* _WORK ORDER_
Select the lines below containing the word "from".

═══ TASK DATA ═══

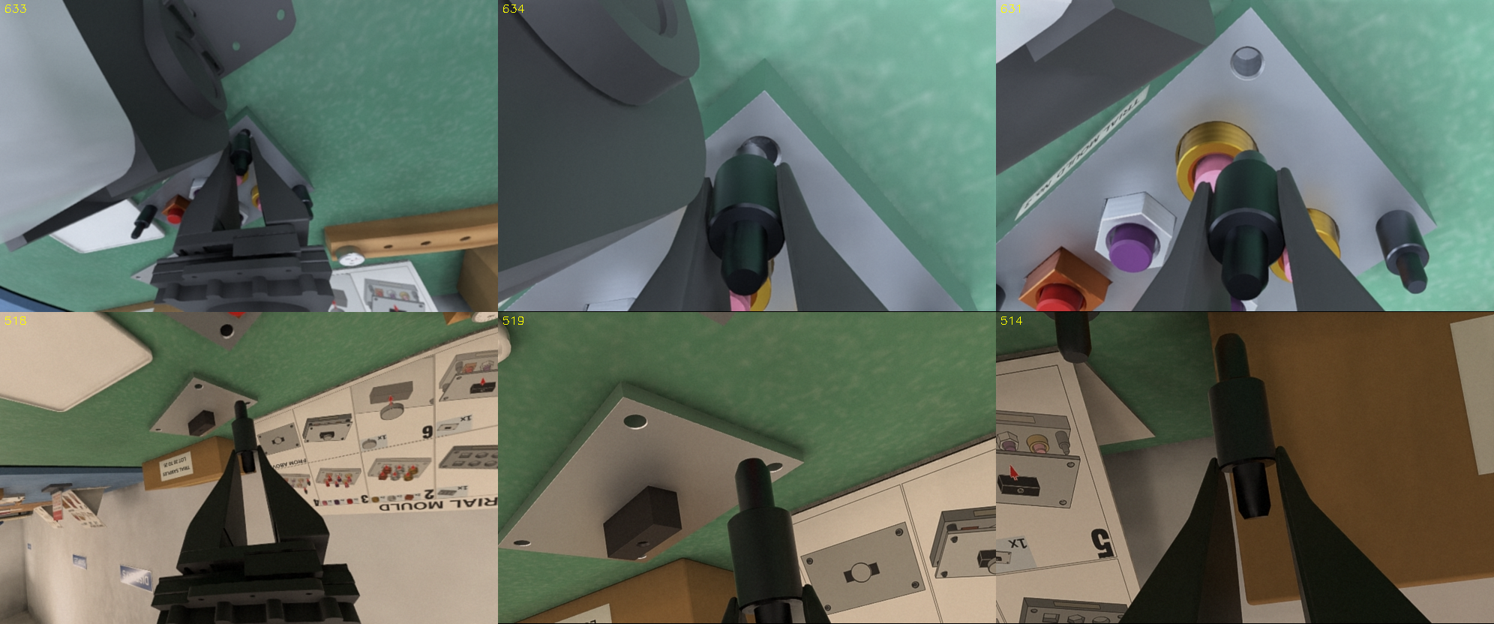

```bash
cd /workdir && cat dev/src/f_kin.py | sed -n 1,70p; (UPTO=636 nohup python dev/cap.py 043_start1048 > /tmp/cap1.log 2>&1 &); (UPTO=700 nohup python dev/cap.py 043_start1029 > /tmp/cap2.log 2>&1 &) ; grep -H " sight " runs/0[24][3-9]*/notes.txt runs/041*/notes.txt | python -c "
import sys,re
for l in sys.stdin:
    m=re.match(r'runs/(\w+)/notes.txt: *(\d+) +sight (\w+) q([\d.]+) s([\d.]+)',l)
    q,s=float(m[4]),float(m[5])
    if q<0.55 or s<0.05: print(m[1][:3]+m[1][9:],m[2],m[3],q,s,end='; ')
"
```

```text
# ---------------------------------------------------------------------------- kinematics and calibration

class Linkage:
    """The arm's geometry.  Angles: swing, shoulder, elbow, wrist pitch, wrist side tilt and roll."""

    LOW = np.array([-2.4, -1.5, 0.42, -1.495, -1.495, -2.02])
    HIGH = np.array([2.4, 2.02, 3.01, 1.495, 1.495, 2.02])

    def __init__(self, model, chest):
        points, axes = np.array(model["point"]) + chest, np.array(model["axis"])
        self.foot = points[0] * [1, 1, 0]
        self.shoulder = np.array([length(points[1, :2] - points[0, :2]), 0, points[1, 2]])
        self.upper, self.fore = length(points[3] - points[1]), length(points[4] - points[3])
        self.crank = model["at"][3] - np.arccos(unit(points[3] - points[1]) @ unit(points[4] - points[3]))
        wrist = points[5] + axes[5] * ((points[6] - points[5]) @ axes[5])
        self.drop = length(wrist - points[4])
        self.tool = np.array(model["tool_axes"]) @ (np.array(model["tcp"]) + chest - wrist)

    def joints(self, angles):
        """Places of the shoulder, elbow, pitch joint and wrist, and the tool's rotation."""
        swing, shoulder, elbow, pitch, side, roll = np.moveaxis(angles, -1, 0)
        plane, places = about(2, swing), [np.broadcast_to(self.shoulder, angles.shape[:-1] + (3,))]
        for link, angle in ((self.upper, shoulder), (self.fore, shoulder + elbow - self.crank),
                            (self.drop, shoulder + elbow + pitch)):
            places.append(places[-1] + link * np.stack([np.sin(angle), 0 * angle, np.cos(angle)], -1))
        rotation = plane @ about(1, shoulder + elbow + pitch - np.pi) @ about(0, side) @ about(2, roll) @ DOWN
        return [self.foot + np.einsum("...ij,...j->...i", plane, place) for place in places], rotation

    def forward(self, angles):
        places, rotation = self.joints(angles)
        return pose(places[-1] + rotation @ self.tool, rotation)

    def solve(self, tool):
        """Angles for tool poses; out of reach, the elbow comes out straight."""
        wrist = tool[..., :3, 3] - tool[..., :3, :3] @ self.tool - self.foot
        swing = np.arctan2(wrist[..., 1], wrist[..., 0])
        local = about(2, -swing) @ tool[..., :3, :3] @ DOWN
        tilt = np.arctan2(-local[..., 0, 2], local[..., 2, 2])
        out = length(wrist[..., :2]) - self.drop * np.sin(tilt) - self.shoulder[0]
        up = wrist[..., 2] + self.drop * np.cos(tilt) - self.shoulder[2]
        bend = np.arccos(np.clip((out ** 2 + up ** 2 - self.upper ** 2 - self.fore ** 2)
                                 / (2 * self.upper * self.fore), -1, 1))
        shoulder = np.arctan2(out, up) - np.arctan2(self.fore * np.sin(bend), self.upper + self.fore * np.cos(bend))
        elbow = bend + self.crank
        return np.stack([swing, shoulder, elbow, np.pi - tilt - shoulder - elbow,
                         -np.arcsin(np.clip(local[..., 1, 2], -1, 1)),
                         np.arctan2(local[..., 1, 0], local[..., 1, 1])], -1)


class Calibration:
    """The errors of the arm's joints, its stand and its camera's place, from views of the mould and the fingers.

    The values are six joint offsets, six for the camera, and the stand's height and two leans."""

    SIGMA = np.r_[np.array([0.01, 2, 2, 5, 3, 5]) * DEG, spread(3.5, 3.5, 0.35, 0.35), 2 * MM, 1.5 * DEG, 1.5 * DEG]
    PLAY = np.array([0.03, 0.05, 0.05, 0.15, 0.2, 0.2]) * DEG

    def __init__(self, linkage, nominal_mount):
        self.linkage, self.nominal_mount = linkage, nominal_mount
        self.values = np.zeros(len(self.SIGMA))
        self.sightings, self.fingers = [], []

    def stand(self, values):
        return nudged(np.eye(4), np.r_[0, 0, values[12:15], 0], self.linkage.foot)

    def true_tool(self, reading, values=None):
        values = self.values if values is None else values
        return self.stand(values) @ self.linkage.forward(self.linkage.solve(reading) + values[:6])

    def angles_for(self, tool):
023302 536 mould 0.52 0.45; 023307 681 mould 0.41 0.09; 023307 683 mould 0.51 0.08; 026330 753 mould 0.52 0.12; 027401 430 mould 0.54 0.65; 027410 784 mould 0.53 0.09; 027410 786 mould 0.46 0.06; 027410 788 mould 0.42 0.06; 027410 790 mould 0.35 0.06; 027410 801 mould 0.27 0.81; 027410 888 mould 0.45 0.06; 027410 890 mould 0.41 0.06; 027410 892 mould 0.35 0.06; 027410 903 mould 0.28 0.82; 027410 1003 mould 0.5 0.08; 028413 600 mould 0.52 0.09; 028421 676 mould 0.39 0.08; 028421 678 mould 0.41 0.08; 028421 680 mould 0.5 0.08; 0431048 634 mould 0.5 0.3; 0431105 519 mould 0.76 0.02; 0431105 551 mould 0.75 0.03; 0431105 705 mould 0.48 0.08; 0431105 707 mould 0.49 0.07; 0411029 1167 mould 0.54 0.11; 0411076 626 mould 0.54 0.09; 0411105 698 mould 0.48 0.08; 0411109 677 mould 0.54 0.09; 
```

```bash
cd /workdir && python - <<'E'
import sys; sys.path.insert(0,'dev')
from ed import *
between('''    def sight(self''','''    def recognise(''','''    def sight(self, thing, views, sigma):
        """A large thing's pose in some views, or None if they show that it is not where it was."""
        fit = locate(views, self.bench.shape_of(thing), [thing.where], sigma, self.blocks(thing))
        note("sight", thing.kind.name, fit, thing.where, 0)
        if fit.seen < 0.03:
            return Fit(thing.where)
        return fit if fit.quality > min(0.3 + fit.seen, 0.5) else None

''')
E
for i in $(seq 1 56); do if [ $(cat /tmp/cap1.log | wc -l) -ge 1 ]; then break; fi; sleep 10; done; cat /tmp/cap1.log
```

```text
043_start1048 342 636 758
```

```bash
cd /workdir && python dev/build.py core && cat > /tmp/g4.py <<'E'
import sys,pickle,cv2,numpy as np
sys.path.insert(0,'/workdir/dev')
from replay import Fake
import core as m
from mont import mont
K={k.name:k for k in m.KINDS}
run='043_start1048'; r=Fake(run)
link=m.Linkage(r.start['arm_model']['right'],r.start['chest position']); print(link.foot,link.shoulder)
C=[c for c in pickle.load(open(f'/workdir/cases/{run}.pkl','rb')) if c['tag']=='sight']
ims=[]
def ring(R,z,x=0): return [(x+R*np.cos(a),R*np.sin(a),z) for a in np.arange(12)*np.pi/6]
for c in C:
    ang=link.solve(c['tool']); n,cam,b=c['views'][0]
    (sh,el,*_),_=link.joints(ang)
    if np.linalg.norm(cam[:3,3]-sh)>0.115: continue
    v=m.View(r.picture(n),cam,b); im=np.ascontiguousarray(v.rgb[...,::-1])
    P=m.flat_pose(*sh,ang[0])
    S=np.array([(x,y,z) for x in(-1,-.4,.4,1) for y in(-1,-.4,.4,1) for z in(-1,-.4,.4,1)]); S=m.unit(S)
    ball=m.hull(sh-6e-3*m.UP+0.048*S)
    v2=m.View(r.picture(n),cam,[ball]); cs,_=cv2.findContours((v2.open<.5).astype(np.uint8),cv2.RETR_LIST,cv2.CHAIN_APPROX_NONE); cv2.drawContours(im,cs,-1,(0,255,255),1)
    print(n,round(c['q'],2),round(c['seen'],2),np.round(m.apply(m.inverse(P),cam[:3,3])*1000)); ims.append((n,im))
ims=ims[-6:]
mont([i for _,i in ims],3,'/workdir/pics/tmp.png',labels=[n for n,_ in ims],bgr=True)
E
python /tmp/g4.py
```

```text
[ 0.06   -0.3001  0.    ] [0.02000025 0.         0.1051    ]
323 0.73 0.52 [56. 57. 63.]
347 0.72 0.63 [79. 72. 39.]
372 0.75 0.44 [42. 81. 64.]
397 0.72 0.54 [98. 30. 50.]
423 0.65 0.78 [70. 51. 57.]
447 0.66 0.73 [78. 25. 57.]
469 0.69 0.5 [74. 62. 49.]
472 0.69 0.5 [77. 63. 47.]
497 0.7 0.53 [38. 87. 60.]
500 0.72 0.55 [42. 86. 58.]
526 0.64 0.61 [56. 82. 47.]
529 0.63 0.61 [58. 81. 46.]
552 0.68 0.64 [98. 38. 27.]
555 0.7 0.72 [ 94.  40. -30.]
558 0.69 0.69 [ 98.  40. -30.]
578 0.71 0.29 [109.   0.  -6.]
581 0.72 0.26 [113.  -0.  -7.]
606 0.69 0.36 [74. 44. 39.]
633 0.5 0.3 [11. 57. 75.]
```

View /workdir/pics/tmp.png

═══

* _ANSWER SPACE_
    """The errors of the arm's joints, its stand and its camera's place, from views of the mould and the fingers.
from ed import *
from replay import Fake
from mont import mont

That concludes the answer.